Tuberculosis (TB) is the leading cause of infectious disease-related mortality worldwide, in part due to limitations in rapid diagnostics. Current TB tests rely on sputum samples, which are difficult to collect from many patients, including people living with HIV, those who are severely ill, and children, and may not detect extrapulmonary TB. Rapid sputum-based tests also have reduced sensitivity in these same patient populations, who more often have paucibacillary TB. There is a critical need for TB diagnostics that target more easily accessible samples, such as urine. Transrenal urine cell-free DNA (cfDNA) is a promising biomarker for TB but is challenging to detect because of the short length (<100 bp) and low concentration of TB-specific fragments. We aimed to increase the sensitivity of TB diagnosis from urine cfDNA by improving recovery of short fragments during the sample preparation step. Here, I present the development of a sequence-specific purification method for cfDNA with <1 copy/mL sensitivity from large volume (10 mL) urine samples that improves detection of short cfDNA relative to silica-based urine cfDNA extraction methods. In a clinical cohort study in South Africa, our assay had 84% sensitivity and 100% specificity for adult pulmonary TB, the highest diagnostic accuracy for a TB urine cfDNA test reported to date. We also characterized urine cfDNA using next-generation sequencing, revealing that TB-derived cfDNA is significantly more degraded than human-derived cfDNA. Finally, I explored several strategies for future assay improvements, including development of a multiplexed assay.
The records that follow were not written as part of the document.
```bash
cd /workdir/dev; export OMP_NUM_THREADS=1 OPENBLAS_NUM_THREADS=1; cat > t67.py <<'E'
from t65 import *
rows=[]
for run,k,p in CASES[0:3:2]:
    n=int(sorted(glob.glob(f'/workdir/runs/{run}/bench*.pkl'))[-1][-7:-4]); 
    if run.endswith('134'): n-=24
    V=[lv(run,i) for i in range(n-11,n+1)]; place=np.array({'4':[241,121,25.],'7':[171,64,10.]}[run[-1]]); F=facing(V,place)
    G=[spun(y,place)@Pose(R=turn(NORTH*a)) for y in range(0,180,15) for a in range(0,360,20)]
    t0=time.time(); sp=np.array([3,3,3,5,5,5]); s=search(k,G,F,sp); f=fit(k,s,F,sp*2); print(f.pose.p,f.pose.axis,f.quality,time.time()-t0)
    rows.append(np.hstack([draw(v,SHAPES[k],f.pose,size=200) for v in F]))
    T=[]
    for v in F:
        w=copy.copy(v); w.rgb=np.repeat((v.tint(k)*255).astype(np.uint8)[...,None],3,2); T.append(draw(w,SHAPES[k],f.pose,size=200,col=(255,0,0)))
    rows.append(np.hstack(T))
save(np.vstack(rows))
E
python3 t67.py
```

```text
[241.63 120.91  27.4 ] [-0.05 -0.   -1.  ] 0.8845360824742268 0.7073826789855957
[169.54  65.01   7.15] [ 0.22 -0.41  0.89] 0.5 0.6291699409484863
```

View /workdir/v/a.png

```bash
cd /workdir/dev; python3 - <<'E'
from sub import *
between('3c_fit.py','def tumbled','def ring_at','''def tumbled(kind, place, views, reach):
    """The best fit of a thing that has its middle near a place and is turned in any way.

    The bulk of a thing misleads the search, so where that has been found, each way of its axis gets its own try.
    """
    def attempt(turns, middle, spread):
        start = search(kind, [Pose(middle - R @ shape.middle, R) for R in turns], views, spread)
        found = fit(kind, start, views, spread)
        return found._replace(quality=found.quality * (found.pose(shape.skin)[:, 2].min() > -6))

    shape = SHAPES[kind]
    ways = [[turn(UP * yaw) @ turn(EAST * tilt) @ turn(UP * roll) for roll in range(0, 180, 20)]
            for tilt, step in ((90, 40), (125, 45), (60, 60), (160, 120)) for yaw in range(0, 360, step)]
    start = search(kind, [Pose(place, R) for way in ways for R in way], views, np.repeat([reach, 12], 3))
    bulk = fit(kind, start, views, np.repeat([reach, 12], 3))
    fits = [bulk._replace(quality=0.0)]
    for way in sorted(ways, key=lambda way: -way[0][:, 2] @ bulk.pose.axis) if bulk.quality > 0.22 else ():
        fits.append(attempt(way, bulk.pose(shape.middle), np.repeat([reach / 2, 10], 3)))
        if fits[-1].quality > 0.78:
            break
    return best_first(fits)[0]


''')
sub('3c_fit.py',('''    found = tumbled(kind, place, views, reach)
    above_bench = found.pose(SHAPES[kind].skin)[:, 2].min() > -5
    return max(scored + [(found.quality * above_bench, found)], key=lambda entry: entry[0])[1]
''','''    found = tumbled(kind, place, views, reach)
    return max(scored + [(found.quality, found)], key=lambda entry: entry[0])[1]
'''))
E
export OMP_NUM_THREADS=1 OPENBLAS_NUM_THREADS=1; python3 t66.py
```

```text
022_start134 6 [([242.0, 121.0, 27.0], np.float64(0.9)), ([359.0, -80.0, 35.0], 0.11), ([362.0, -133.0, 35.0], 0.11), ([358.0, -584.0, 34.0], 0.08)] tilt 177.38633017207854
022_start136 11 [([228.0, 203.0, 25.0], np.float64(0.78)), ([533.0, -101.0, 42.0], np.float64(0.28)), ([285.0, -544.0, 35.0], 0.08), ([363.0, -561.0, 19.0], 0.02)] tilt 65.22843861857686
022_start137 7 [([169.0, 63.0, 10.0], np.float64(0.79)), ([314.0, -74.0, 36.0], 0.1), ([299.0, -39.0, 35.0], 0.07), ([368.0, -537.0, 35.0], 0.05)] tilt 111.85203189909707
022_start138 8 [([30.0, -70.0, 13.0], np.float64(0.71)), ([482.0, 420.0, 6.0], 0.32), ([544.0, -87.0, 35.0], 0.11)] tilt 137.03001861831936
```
The work described in this dissertation offers several important contributions to the growing evidence for urine cfDNA as a diagnostic target for TB, as well as to the broader cfDNA field. Collectively, it motivates continued development of urine cfDNA-based assays for TB diagnosis and will aid informed design of improved cfDNA assays. Our sequence-specific purification approach for urine cfDNA has the potential to expand access to rapid TB diagnostics by enabling diagnosis across sputum-scarce and paucibacillary populations, addressing an urgent need that was identified as one of the highest priority gaps in TB diagnostics.